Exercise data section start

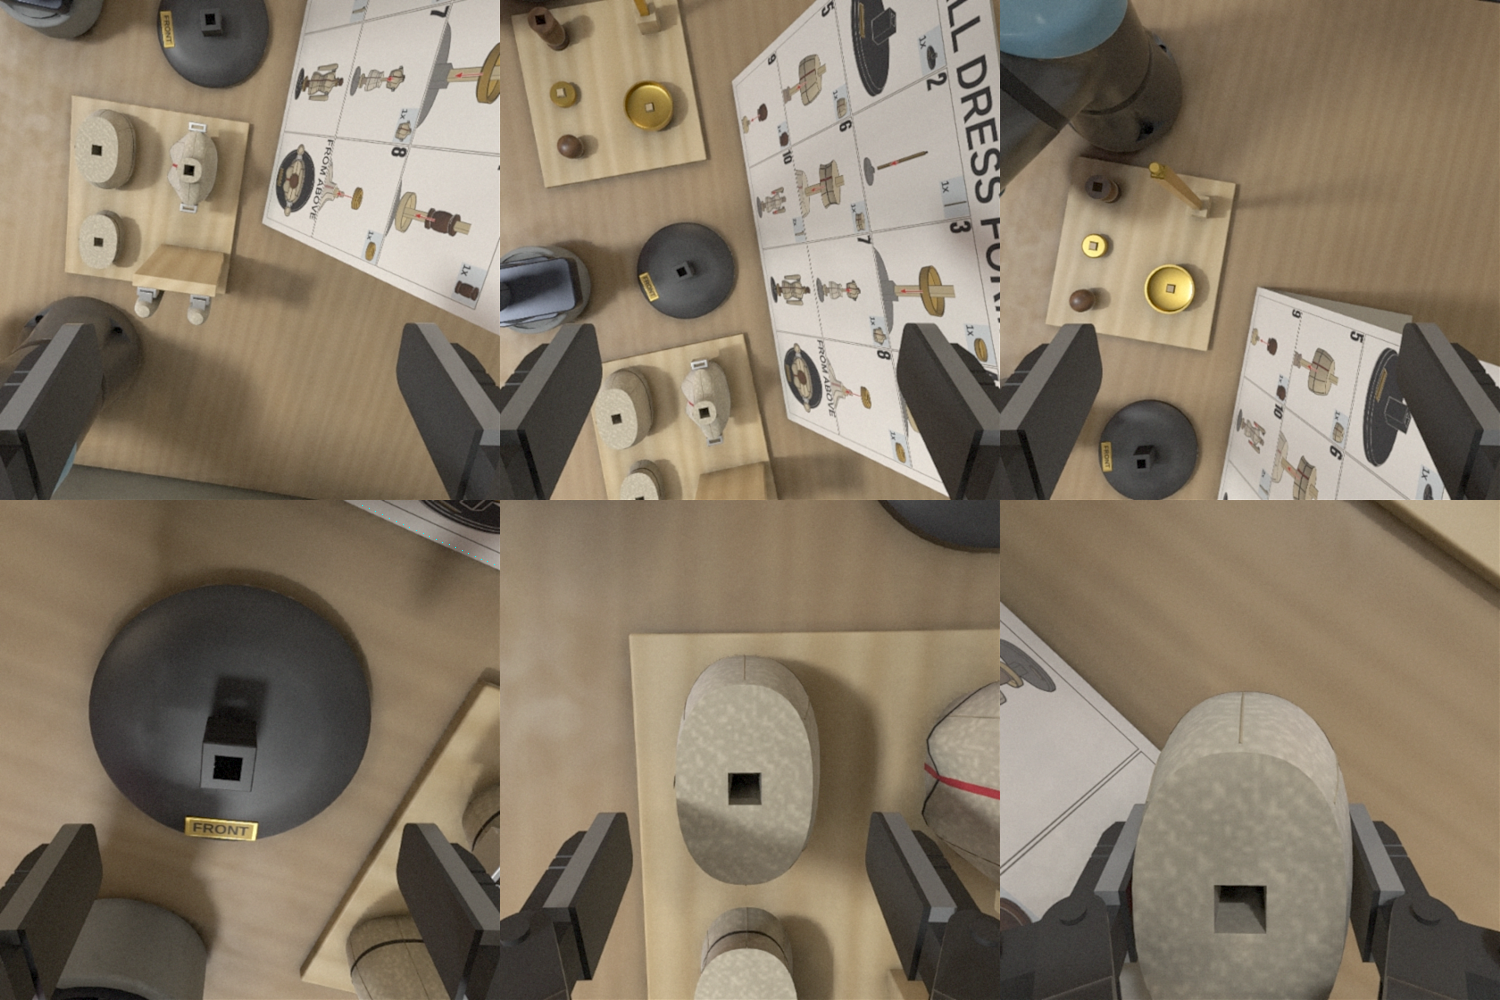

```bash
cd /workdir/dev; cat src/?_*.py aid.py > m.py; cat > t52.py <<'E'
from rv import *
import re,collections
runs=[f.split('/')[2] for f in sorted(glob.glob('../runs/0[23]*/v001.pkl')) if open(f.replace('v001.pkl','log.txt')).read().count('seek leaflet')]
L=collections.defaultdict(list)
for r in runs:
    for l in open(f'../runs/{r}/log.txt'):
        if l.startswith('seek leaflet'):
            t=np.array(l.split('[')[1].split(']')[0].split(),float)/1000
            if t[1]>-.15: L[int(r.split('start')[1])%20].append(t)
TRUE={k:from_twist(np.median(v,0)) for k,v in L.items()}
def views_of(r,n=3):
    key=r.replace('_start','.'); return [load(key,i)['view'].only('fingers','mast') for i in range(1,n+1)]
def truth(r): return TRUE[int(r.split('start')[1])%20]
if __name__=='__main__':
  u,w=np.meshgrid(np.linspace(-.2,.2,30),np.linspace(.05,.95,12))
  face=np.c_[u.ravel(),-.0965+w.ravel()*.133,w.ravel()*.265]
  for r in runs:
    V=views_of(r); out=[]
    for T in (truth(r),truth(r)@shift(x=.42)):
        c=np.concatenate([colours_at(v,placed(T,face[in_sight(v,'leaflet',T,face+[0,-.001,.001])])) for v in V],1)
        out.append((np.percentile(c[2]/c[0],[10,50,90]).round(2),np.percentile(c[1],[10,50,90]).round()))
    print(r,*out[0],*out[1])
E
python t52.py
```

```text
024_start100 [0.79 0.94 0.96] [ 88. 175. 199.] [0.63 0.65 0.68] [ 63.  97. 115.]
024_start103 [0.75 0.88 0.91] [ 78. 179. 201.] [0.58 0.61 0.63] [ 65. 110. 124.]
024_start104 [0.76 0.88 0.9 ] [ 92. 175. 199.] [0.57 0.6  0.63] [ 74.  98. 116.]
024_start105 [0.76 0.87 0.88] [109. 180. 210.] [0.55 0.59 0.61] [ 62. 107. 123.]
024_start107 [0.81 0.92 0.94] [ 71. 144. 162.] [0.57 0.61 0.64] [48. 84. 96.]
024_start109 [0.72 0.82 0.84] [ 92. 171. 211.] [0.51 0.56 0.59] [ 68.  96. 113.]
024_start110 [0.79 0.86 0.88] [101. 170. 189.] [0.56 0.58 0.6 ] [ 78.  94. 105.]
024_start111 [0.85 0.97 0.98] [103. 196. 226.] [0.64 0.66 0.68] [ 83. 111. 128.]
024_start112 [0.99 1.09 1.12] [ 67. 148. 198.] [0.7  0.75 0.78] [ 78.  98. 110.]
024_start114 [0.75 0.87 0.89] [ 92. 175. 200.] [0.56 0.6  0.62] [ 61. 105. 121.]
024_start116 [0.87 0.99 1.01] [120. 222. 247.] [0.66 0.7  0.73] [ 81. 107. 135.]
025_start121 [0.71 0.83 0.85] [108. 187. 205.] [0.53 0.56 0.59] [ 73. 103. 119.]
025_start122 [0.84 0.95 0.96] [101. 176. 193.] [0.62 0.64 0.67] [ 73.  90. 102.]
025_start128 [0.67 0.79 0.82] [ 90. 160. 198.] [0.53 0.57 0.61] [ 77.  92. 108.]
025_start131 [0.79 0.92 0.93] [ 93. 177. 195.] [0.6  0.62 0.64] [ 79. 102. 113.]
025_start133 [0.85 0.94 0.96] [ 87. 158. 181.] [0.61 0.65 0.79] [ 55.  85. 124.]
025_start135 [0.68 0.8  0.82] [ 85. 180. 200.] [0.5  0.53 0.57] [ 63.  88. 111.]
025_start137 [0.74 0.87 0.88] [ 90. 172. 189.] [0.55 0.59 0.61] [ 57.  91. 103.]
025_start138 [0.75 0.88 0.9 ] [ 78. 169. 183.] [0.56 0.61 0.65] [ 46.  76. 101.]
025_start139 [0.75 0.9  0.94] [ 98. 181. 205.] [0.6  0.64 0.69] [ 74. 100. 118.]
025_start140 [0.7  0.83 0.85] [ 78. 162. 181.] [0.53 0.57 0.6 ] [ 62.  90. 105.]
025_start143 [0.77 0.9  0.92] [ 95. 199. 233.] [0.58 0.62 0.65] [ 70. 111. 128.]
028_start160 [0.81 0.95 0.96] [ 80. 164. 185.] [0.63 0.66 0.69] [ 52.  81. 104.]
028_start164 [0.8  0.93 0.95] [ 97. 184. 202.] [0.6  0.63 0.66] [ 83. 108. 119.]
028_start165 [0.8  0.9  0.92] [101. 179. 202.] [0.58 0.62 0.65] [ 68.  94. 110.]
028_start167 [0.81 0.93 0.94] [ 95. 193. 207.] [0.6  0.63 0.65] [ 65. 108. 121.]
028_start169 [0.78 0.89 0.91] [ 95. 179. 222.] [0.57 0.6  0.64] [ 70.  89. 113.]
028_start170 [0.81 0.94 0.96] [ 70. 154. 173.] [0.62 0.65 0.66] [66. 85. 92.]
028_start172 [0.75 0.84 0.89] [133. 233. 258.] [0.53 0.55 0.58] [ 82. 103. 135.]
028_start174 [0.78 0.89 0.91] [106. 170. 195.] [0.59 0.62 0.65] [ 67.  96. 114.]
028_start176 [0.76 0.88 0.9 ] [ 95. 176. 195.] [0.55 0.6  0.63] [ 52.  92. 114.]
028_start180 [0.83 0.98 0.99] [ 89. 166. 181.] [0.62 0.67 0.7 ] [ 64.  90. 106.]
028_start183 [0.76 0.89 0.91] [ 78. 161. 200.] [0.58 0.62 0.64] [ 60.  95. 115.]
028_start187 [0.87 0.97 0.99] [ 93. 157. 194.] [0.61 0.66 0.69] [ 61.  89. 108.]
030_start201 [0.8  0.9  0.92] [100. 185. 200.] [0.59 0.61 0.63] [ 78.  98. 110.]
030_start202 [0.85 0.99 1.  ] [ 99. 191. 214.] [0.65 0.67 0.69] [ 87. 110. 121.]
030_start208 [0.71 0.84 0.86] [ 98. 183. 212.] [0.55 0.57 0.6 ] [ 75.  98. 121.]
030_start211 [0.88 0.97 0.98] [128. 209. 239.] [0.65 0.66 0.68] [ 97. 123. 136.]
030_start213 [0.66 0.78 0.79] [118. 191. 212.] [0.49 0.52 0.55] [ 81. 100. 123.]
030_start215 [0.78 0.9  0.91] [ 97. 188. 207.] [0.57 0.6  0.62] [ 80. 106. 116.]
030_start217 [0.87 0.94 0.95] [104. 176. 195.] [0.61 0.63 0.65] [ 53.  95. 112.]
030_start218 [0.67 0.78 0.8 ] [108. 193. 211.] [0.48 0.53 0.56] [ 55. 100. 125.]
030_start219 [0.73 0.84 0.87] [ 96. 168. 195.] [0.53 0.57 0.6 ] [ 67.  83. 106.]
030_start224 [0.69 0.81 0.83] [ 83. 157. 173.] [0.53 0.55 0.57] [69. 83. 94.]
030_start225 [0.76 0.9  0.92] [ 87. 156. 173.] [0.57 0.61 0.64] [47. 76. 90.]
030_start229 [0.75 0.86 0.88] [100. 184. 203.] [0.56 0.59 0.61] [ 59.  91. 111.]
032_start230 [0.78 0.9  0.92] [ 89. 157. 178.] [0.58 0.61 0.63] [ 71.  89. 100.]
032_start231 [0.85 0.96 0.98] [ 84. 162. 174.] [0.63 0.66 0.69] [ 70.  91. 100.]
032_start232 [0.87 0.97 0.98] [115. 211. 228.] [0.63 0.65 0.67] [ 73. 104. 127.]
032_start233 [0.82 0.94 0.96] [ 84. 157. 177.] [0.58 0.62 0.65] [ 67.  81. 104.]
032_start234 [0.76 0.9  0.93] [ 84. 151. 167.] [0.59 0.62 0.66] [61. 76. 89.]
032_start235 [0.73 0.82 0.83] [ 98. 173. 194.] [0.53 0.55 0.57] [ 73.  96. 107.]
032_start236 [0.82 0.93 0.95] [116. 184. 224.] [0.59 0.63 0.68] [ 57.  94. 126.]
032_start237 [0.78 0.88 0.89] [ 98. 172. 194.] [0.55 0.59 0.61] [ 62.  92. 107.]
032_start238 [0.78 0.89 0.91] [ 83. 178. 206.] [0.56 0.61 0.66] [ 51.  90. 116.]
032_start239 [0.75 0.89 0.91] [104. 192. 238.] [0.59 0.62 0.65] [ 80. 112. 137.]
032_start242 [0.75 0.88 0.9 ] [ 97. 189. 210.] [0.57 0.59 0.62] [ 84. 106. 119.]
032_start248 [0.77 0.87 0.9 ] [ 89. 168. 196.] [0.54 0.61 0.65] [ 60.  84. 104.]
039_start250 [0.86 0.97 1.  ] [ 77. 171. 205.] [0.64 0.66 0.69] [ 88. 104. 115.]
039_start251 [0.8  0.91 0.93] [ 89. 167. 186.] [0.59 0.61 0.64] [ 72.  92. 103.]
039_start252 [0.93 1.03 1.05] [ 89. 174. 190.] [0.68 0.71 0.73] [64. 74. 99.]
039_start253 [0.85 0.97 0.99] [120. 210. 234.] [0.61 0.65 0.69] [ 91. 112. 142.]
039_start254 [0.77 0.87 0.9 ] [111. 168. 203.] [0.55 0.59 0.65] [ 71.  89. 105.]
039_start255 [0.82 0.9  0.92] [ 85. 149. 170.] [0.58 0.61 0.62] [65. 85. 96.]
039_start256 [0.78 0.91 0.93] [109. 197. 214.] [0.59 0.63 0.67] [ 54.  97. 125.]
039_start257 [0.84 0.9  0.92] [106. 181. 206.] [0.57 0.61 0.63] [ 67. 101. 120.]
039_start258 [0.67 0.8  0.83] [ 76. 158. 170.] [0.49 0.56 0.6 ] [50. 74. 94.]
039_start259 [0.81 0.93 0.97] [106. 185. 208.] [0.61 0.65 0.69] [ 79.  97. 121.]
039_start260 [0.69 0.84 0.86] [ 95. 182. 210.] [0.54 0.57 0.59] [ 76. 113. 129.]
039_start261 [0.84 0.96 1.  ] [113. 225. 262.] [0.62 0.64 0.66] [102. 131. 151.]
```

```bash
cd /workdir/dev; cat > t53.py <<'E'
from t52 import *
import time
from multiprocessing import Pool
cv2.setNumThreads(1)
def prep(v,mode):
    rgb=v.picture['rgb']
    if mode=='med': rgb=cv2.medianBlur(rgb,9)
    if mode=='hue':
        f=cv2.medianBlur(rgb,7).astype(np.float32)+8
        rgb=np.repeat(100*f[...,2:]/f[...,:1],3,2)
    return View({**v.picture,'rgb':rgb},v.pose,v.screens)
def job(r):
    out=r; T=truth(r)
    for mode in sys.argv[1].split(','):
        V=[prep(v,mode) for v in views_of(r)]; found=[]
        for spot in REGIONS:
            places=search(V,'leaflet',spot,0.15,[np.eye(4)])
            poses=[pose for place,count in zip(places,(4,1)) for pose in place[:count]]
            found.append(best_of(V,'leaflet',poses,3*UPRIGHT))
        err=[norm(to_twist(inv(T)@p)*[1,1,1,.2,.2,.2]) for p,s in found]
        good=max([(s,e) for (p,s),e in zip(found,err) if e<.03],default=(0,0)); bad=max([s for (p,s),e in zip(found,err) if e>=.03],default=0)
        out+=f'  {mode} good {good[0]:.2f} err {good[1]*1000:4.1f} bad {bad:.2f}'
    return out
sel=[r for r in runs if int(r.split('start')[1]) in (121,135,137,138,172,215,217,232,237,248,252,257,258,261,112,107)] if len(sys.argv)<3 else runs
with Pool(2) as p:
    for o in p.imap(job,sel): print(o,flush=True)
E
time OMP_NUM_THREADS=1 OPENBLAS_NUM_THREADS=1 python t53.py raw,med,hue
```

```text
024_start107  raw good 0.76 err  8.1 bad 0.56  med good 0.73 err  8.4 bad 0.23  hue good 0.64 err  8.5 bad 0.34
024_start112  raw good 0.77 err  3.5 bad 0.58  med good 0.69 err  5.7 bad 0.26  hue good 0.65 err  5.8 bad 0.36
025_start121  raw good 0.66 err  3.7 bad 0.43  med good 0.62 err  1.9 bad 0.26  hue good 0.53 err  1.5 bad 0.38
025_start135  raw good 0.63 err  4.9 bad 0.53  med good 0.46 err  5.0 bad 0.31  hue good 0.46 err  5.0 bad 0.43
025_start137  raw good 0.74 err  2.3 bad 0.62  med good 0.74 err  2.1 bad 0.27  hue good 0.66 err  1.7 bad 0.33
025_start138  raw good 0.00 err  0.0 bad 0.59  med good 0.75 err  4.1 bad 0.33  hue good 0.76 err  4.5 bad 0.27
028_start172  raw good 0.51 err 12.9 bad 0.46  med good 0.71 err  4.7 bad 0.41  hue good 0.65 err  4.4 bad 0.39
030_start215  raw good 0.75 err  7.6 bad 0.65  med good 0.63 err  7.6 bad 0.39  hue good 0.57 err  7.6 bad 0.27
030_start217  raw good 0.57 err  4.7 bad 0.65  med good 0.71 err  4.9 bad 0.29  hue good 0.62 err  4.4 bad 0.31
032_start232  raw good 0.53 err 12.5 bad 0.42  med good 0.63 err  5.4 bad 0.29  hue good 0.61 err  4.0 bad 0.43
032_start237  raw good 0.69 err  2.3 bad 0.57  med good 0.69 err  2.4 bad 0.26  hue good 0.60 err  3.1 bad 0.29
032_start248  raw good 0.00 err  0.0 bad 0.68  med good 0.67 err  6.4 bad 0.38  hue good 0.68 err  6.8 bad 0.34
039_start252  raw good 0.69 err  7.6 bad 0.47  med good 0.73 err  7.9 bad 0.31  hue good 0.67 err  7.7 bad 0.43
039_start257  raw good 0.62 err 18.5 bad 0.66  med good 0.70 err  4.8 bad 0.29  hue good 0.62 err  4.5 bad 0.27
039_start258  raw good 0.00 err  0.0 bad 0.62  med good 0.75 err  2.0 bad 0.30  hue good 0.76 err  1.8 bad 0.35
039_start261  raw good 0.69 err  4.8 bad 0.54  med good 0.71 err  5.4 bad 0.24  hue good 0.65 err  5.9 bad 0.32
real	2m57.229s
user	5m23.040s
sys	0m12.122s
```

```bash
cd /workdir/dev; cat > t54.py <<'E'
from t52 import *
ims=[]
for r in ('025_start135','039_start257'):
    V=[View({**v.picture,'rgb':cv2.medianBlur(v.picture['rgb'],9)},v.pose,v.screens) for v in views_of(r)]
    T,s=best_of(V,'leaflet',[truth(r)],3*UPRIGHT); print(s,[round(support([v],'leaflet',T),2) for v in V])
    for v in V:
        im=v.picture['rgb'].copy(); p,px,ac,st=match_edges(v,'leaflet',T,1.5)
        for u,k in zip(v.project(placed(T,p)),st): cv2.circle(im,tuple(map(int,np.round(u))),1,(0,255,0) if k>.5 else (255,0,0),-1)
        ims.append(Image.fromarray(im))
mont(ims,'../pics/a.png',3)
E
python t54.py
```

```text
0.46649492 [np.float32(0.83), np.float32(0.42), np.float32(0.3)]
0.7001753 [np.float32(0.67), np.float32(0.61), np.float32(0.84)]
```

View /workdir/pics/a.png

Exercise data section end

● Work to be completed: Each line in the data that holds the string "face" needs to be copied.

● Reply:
  face=np.c_[u.ravel(),-.0965+w.ravel()*.133,w.ravel()*.265]
        c=np.concatenate([colours_at(v,placed(T,face[in_sight(v,'leaflet',T,face+[0,-.001,.001])])) for v in V],1)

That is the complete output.